February 28, 2007
Originally published March 26, 2006
It's bad enough that the Pussification of America is turning many men into whimpering bags of confused hormones (just like wimmen, only without the tits), but I never fully despaired over this process. It works only on the Barry Manilow or Alan Alda "sensitive" types of men--- guys who know the difference between mauve and puce--- and NOT on REAL men--- guys who think with their dicks and believe that "shit-stain" is a color.

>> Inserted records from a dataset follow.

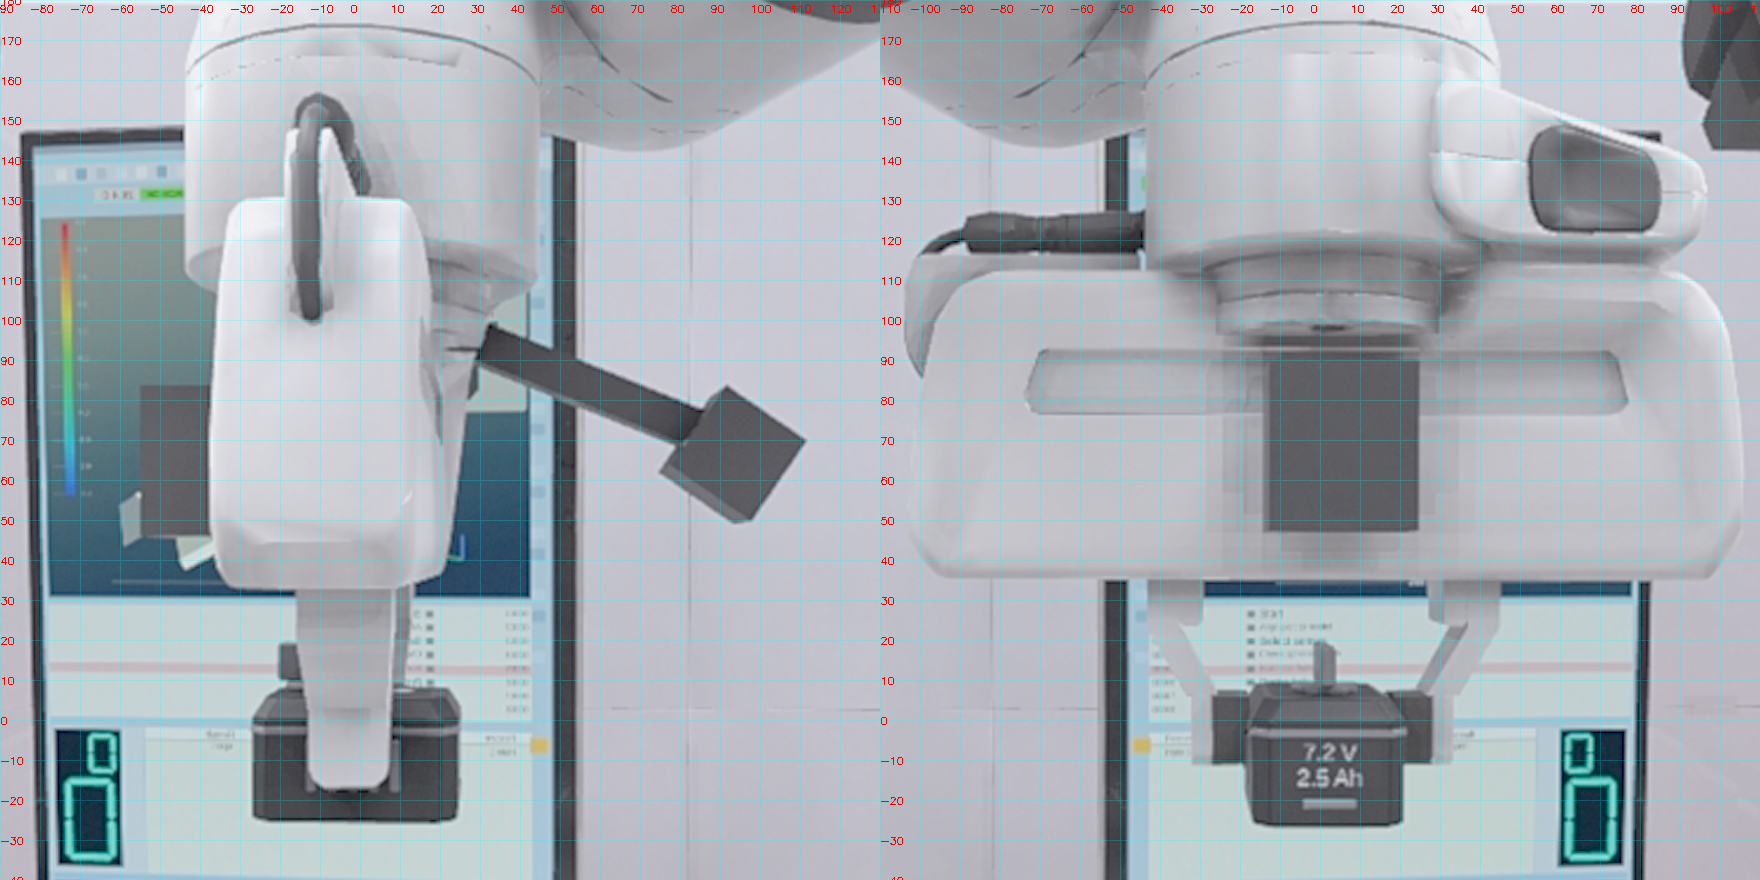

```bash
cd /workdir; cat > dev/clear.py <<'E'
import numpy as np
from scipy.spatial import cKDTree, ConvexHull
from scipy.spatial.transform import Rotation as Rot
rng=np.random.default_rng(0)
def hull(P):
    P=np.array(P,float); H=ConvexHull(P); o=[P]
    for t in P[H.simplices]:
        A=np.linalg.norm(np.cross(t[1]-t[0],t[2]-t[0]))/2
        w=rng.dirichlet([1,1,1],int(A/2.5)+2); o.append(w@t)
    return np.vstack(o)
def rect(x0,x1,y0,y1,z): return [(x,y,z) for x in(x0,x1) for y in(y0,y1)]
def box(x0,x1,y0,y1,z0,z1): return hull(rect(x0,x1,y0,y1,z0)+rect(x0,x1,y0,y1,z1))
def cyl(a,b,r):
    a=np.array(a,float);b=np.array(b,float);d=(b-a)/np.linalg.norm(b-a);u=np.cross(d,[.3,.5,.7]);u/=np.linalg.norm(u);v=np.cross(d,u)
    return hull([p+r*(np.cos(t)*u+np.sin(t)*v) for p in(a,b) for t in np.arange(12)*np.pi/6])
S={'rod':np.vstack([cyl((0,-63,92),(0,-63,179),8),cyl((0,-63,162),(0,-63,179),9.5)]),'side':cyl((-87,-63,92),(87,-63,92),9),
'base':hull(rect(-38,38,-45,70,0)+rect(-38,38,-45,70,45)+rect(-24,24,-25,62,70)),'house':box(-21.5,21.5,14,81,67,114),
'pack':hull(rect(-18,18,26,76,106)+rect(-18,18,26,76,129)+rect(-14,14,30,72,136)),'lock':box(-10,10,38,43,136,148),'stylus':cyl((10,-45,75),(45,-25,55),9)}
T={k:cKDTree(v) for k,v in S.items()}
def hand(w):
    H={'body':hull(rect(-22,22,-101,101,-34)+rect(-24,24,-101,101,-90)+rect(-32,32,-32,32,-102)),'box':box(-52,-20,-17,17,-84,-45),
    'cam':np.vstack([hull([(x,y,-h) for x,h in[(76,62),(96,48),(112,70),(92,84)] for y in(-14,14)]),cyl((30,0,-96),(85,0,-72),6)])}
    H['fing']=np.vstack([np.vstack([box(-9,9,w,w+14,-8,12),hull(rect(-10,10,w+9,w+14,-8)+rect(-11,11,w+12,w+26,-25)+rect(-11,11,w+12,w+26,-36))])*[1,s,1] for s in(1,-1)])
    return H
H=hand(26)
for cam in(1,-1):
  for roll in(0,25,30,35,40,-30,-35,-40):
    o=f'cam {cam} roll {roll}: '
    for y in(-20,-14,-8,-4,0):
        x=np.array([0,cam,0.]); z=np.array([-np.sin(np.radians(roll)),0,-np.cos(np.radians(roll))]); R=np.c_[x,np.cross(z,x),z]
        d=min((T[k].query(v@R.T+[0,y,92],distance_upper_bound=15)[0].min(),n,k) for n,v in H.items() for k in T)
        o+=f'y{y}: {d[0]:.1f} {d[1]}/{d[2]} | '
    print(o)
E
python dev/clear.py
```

No, I was willing to bet on the stubborn survival of Mandom, simply because man is so thoroughly disgusting to begin with. I AM a man and I know what I'm talking about here. You wimmen can smoothe off a few rough edges and force us to act civilized in public, but not even YOU, with all the pussy in the world under your control, can change a man from the pig he is into the prince you want him to be. It just ain't natural.
Besides, if feminist pressure really could change men, guys wouldn't think farts are so funny.
But I don't sell wimmen short. They are masters of plot and manipulation and I worry about their ideas for man's role in this world. Someone wise once said that the only reason wimmen need men today is because no one has yet invented a vibrator that can cut the grass. That's why this story made me feel uncomfortable in my pants. I can see a possible Brave New World here.
Men raised in captivity, on testicle farms, where wimmen harvest their jewels for stem cells.
Don't laugh--- it could happen. If wimmen claim that they're doing it "for the children," NOBODY is gonna have the nerve to complain.